Intervention de Alexandra Benachi

Réunion du mardi 3 septembre 2019 à 16h15
Commission spéciale chargée d'examiner le projet de loi relatif à la bioéthique

Alexandra Benachi, présidente de la Fédération française des centres pluridisciplinaires de diagnostic prénatal (CPDPN) :

Je fais du diagnostic prénatal. J'exerce depuis 25 ans et je fais des IMG pour pathologies génétiques. Il est extrêmement difficile de voir arriver des patientes avec, par exemple, un bébé à 17 semaines présentant un intestin un peu blanc. Nous allons rechercher la mucoviscidose et si le diagnostic est confirmé, la patiente choisira de faire l'interruption de grossesse. Elle fera une, deux ou trois interruptions, jusqu'à être prise en charge en diagnostic préimplantatoire (DPI) si elle le souhaite. Selon les années, 20 % à 30 % des IMG sont pratiquées pour des maladies génétiques fréquentes comme la mucoviscidose, l'amyotrophie spinale ou le syndrome de l'X fragile. Je ne peux évidemment pas être contre le dépistage, en population générale ou en préconceptionnel – nous pourrions déjà commencer par là.

Il faut tout de même savoir où mettre la barre et quelles pathologies choisir. Est-ce le décès néonatal ? Est-ce le décès à quatre mois ou à huit mois ? Nous pouvons aller très loin. Il existe tout de même certaines anomalies génétiques fréquentes, comme celles que je citais. Il est vraiment dommage que notre pays ne s'intéresse pas à ce problème et que la loi ne prévoit rien. Je dis cela en ayant conscience d'être biaisée, puisque c'est mon métier que de voir des patientes faisant des interruptions de grossesse. Je pourrais aussi parler des anomalies génétiques actionnables, mais cela me ferait quelque peu sortir de mon champ, puisque je vois surtout des patientes enceintes et des bébés porteurs de pathologies néonatales. Le risque du diagnostic portant sur des gènes actionnables est qu'il suscite ensuite des demandes d'interruption de grossesse.
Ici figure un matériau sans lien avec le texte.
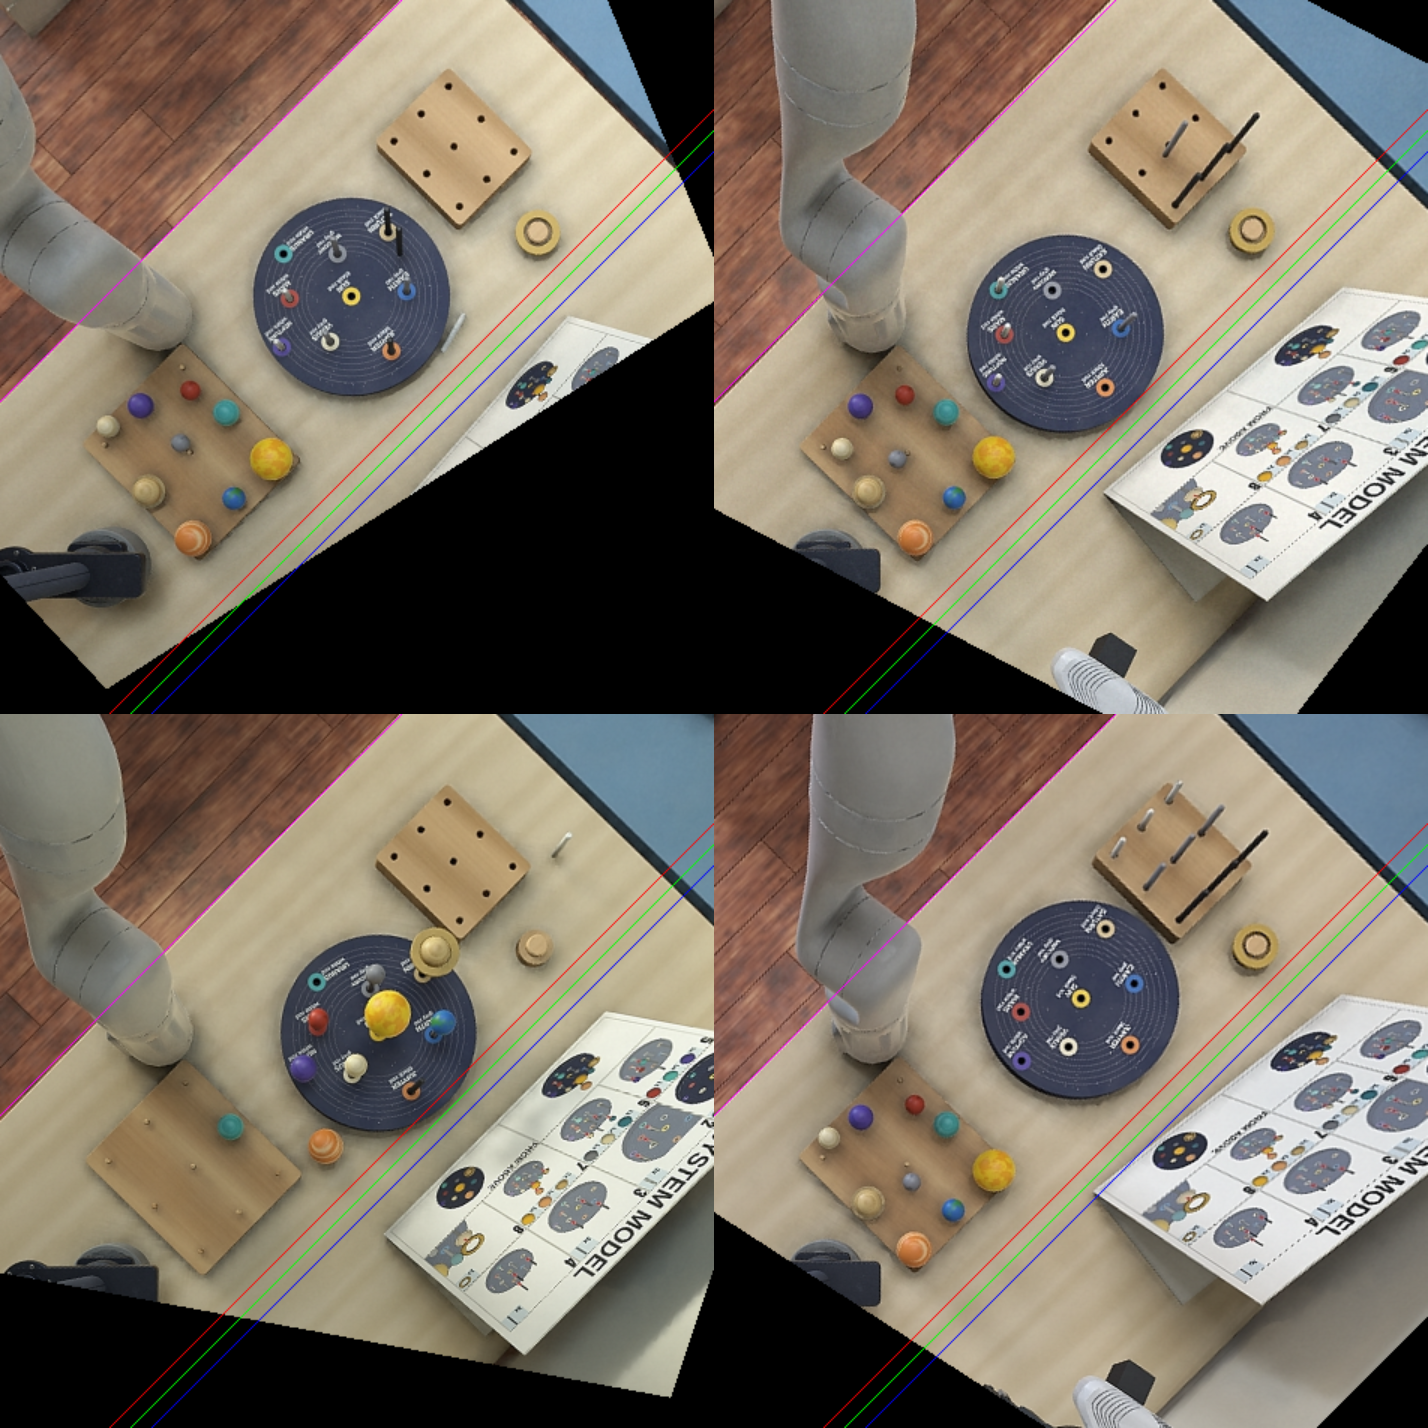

J'ai dirigé assez longtemps un centre de DPI. Faire du dépistage en population générale suppose de s'organiser, car des couples sauront qu'ils sont porteurs de gènes déficients et n'auront pas envie de passer par l'interruption de grossesse. Il faudra donc consacrer beaucoup de moyens au DPI, qui pâtit encore aujourd'hui de délais assez longs et d'un manque de centres. Je suis très favorable à ce que nous puissions éviter des interruptions de grossesse à ces couples.

Le DPI-A pour toutes les AMP n'est probablement pas une solution, mais il peut l'être pour certaines indications – je pense en particulier aux patients un peu plus âgés, pour qui les taux de grossesse seraient assurément bien meilleurs. Une ou deux fois par an, nous avons une patiente qui passe par un DPI – elle fait tout le processus ; elle a eu une interruption de grossesse ; nous faisons le diagnostic du gène dans sa famille ; elle fait le DPI – et l'enfant a une trisomie 21. Certes, il s'agit d'une situation exceptionnelle. Néanmoins il ne me paraît pas logique d'accepter le dépistage de la trisomie 21 durant la grossesse – nous sommes très contents que cela existe – et de ne pas le faire sur les embryons. Il n'est pas forcément important de faire un DPI-A chez une femme à bas risque mais, pour les patientes plus âgées, cela réduirait le délai d'obtention d'une grossesse et cela diminuerait les coûts de l'AMP.